Why I Stopped Breastfeeding At 3 Months

By Sara McGlothlin

I would consider myself deeply immersed in the wellness world, both from a personal and professional perspective. Not only do I love learning about nutritional trends, new workouts, mindfulness techniques and other self-care tips, but for the past decade, I have revolved my career around helping others get healthier. Wellness is my jam, so when I got pregnant, I of course aspired to live out the forty weeks as “well” as I could. I dove into learning all that I could when it came to both prenatal and postnatal topics. When asked if I would be breastfeeding or formula feeding my baby after he was born, I answered with the former quite emphatically (naturally). That was the healthy choice, right?

From our very first attempt, my son Mason was a good eater. He never had any problems latching, and my milk came in less than a week after he was born. Additionally, I loved breastfeeding – the bond it created between us – and I knew it (i.e. the oxytocin) was also helping my mental health. But from his very first pediatrician appointment, ensuring he was getting enough ounces at each feeding became somewhat of a concern, so I made the decision to try to pump as much as possible in order to bottle feed. This not only would help calculate his total daily intake, but also had an added bonus of allowing my husband to feed him as well. We did have to supplement with some formula in those early days, and while I know that “fed is best,” I still felt guilty and ashamed that my body couldn’t provide what my baby needed. 

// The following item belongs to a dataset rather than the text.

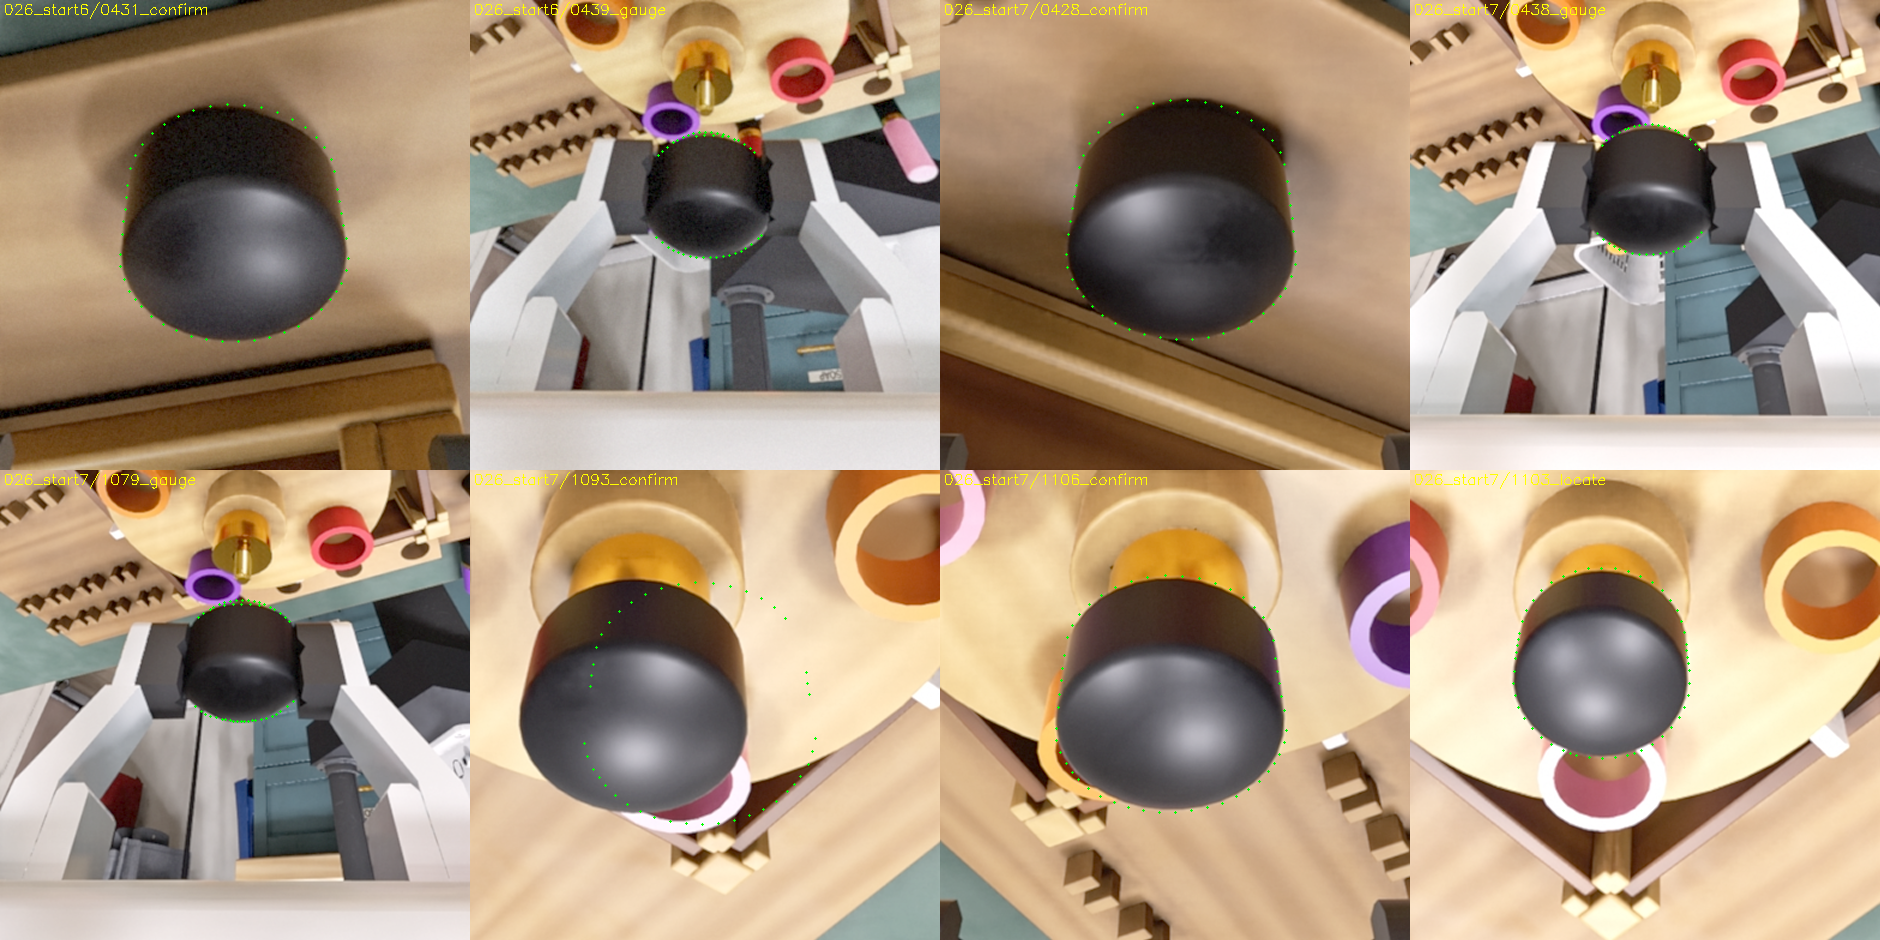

I was not a fan of pumping (is anyone?), but I viewed it as something I was simply doing for my child. I would wake up in the middle of the night to pump (while my husband would graciously give his nighttime bottles), and then again right before my son woke up. I would then proceed to pump multiple times during the day. I remember a little over a month after Mason was born, I had to go out of town for work. I pumped tirelessly to make sure he had enough bottles of breastmilk while I was away. I remember sending my husband a text of about 10 bottles lined up, proclaiming that I had never been so proud of my boobs. It was at that moment when I realized I had embraced breastfeeding with the same perfectionist tendencies I put towards everything else in my life. But I kept at it. 

Being a business owner, I had envisioned my maternity leave in the months leading up to my due date. I had built a great team, and knew my husband would be stepping in a bit more to help. Long story short, nothing went according to plan, and I never got a break. I was answering emails in my hospital bed, on conference calls days after Mason’s delivery, attending team meetings while wearing my breast pumps. I knew the stress (on top of the stress that is becoming a new mom) was hurting my milk supply. But I kept at it. 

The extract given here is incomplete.